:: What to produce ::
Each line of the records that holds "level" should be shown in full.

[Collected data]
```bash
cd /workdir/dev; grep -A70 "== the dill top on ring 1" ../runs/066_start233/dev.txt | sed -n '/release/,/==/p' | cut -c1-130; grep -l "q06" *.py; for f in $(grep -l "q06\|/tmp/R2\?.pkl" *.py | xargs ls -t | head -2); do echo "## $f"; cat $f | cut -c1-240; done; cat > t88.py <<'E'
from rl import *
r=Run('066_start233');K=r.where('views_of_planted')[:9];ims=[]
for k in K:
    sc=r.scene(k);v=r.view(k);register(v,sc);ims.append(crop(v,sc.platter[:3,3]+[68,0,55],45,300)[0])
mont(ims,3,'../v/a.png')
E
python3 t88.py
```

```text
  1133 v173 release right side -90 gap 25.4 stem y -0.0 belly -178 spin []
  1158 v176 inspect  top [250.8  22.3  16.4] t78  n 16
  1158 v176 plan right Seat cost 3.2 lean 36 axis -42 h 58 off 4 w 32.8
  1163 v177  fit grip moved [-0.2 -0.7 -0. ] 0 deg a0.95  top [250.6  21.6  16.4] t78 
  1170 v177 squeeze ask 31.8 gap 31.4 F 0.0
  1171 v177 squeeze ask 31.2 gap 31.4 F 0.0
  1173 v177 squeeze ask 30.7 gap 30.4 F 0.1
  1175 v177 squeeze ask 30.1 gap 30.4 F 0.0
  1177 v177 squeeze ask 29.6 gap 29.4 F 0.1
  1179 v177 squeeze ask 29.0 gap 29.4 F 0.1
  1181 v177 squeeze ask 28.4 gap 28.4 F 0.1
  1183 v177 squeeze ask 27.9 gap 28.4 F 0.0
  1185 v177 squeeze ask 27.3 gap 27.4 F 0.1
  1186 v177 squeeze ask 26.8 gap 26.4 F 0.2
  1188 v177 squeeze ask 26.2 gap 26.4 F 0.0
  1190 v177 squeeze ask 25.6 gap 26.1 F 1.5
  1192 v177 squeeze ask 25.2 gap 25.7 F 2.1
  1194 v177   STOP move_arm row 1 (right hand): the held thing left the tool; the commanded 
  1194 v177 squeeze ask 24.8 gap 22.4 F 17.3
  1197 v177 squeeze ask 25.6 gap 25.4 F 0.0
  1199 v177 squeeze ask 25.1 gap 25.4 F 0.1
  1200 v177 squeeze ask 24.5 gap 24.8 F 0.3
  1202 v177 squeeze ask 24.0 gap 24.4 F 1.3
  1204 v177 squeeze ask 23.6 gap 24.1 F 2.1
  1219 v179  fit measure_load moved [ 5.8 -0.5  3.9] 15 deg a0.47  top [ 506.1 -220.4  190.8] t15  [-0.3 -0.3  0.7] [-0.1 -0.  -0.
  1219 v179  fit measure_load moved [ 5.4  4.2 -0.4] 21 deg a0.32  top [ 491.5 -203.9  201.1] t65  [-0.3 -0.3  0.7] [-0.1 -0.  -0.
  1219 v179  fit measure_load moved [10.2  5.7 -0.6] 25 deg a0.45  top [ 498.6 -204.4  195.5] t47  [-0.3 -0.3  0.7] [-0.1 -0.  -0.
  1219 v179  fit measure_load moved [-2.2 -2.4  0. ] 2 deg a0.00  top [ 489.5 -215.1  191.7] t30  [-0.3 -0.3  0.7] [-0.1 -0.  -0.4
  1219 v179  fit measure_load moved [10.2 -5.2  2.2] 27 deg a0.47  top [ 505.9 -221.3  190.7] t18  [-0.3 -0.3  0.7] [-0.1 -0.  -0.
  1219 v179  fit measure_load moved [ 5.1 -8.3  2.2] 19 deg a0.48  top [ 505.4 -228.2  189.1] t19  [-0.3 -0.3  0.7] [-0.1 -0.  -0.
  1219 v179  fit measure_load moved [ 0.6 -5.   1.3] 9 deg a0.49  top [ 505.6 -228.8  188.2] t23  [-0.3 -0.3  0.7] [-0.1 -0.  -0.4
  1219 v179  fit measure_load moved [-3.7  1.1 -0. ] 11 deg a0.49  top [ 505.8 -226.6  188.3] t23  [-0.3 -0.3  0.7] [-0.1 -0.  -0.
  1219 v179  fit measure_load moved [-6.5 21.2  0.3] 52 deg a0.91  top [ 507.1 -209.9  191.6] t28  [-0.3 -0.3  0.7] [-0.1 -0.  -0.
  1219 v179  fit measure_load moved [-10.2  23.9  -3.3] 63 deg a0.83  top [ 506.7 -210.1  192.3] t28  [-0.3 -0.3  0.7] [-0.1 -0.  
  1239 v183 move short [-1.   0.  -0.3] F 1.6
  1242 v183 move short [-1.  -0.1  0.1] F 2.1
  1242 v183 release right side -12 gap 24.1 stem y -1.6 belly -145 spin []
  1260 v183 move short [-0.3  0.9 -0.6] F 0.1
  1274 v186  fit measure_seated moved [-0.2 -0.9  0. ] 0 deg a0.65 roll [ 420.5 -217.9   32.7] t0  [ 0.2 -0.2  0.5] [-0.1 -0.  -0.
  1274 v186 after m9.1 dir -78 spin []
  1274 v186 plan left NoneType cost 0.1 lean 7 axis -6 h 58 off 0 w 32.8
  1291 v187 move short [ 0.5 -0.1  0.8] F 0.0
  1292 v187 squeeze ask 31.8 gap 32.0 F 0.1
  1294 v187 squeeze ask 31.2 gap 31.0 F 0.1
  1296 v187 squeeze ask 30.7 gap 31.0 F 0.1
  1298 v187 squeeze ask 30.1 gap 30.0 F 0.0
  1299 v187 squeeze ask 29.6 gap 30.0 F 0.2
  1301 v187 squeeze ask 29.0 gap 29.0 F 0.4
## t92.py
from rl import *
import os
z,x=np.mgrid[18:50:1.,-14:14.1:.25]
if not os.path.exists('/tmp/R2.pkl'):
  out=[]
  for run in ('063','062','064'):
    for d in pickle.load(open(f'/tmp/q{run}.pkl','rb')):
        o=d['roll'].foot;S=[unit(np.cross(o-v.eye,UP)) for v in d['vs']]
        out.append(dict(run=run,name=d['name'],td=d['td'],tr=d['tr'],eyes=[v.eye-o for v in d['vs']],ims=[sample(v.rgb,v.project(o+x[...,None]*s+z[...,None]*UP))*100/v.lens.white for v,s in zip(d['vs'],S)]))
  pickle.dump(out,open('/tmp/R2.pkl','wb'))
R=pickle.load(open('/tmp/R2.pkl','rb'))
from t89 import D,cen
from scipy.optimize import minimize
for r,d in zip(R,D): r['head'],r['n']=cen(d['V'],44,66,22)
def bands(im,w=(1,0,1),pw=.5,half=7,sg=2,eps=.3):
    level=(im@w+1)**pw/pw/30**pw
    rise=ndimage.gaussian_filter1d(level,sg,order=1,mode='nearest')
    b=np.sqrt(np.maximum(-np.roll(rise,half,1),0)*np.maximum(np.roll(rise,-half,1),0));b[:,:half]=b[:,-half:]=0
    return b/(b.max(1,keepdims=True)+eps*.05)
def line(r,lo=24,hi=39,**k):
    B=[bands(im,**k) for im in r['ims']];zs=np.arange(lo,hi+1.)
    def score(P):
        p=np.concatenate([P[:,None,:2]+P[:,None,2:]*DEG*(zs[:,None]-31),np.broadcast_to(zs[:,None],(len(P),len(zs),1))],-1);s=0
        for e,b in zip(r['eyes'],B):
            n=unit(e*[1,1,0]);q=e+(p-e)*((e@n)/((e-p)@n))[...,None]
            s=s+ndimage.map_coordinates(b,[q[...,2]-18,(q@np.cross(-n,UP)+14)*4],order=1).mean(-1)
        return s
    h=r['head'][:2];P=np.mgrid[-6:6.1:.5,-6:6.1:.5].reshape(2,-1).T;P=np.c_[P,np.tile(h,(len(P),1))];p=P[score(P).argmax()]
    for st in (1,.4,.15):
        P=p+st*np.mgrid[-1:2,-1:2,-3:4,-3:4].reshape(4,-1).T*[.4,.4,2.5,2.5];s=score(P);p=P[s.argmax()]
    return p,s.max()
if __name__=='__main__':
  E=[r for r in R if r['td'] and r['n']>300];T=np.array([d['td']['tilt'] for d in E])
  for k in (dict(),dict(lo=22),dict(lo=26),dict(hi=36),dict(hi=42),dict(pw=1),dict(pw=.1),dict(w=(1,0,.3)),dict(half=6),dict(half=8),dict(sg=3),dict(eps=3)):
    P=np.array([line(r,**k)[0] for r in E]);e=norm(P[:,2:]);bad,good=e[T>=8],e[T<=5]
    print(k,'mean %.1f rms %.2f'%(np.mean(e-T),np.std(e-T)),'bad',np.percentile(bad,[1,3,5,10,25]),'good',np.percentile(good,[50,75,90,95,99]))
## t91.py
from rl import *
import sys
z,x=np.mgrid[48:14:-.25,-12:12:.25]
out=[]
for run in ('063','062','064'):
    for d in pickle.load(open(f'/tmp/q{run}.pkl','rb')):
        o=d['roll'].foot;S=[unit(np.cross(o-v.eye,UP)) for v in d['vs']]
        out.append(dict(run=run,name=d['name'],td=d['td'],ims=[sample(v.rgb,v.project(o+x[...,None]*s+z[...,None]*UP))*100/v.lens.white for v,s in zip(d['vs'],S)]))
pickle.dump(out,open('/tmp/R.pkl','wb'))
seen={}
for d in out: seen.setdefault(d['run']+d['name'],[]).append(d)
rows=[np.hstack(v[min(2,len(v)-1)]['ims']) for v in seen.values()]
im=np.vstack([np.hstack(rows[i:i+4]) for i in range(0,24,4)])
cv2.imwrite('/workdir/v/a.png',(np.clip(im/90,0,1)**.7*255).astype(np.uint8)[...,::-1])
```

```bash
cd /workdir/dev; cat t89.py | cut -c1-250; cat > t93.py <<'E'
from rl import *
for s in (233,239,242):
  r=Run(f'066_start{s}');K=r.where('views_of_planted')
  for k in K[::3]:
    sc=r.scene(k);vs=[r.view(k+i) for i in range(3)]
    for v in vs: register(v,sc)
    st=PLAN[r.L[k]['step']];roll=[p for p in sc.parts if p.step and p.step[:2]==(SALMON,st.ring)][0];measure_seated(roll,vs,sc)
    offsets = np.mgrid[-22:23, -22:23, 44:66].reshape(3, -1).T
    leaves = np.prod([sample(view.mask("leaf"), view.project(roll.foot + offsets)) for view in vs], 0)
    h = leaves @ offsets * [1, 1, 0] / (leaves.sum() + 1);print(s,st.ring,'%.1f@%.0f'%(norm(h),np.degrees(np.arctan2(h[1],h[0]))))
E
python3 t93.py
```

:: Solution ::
    level=(im@w+1)**pw/pw/30**pw
    rise=ndimage.gaussian_filter1d(level,sg,order=1,mode='nearest')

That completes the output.